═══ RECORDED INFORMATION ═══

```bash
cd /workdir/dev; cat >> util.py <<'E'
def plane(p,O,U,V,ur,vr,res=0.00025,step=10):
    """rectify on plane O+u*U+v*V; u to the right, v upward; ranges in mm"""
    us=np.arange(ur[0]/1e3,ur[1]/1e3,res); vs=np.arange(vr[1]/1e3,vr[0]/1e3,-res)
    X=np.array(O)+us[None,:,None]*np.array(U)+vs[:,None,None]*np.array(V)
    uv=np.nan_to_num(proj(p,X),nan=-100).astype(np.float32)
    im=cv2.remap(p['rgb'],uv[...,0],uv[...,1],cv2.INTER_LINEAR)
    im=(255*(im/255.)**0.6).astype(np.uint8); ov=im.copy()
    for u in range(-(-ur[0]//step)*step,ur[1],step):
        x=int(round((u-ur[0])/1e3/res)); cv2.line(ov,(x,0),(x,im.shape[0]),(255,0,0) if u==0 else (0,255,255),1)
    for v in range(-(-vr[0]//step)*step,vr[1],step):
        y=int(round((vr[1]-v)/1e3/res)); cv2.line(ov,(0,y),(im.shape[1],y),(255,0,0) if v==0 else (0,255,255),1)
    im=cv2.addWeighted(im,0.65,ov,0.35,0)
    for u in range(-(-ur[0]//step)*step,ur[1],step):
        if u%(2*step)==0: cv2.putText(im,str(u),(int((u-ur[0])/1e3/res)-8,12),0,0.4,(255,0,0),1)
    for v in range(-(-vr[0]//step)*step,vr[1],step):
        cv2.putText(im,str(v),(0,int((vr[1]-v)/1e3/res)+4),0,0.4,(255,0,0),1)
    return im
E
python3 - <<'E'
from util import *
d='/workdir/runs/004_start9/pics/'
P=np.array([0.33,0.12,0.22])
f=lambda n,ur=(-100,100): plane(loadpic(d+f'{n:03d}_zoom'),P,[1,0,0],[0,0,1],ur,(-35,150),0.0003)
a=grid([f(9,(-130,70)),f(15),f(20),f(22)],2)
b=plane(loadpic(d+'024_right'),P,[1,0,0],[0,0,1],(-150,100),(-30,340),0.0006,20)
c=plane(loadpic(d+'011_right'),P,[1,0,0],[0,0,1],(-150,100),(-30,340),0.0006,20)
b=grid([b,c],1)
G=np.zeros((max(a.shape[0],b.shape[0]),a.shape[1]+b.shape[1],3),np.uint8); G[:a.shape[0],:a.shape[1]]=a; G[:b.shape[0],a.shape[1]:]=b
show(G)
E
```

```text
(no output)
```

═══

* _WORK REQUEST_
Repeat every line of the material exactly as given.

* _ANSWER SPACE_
```bash
cd /workdir/dev; cat >> util.py <<'E'
def plane(p,O,U,V,ur,vr,res=0.00025,step=10):
    """rectify on plane O+u*U+v*V; u to the right, v upward; ranges in mm"""
    us=np.arange(ur[0]/1e3,ur[1]/1e3,res); vs=np.arange(vr[1]/1e3,vr[0]/1e3,-res)
    X=np.array(O)+us[None,:,None]*np.array(U)+vs[:,None,None]*np.array(V)
    uv=np.nan_to_num(proj(p,X),nan=-100).astype(np.float32)
    im=cv2.remap(p['rgb'],uv[...,0],uv[...,1],cv2.INTER_LINEAR)
    im=(255*(im/255.)**0.6).astype(np.uint8); ov=im.copy()
    for u in range(-(-ur[0]//step)*step,ur[1],step):
        x=int(round((u-ur[0])/1e3/res)); cv2.line(ov,(x,0),(x,im.shape[0]),(255,0,0) if u==0 else (0,255,255),1)
    for v in range(-(-vr[0]//step)*step,vr[1],step):
        y=int(round((vr[1]-v)/1e3/res)); cv2.line(ov,(0,y),(im.shape[1],y),(255,0,0) if v==0 else (0,255,255),1)
    im=cv2.addWeighted(im,0.65,ov,0.35,0)
    for u in range(-(-ur[0]//step)*step,ur[1],step):
        if u%(2*step)==0: cv2.putText(im,str(u),(int((u-ur[0])/1e3/res)-8,12),0,0.4,(255,0,0),1)
    for v in range(-(-vr[0]//step)*step,vr[1],step):
        cv2.putText(im,str(v),(0,int((vr[1]-v)/1e3/res)+4),0,0.4,(255,0,0),1)
    return im
E
python3 - <<'E'
from util import *
d='/workdir/runs/004_start9/pics/'
P=np.array([0.33,0.12,0.22])
f=lambda n,ur=(-100,100): plane(loadpic(d+f'{n:03d}_zoom'),P,[1,0,0],[0,0,1],ur,(-35,150),0.0003)
a=grid([f(9,(-130,70)),f(15),f(20),f(22)],2)
b=plane(loadpic(d+'024_right'),P,[1,0,0],[0,0,1],(-150,100),(-30,340),0.0006,20)
c=plane(loadpic(d+'011_right'),P,[1,0,0],[0,0,1],(-150,100),(-30,340),0.0006,20)
b=grid([b,c],1)
G=np.zeros((max(a.shape[0],b.shape[0]),a.shape[1]+b.shape[1],3),np.uint8); G[:a.shape[0],:a.shape[1]]=a; G[:b.shape[0],a.shape[1]:]=b
show(G)
E
```

```text
(no output)
```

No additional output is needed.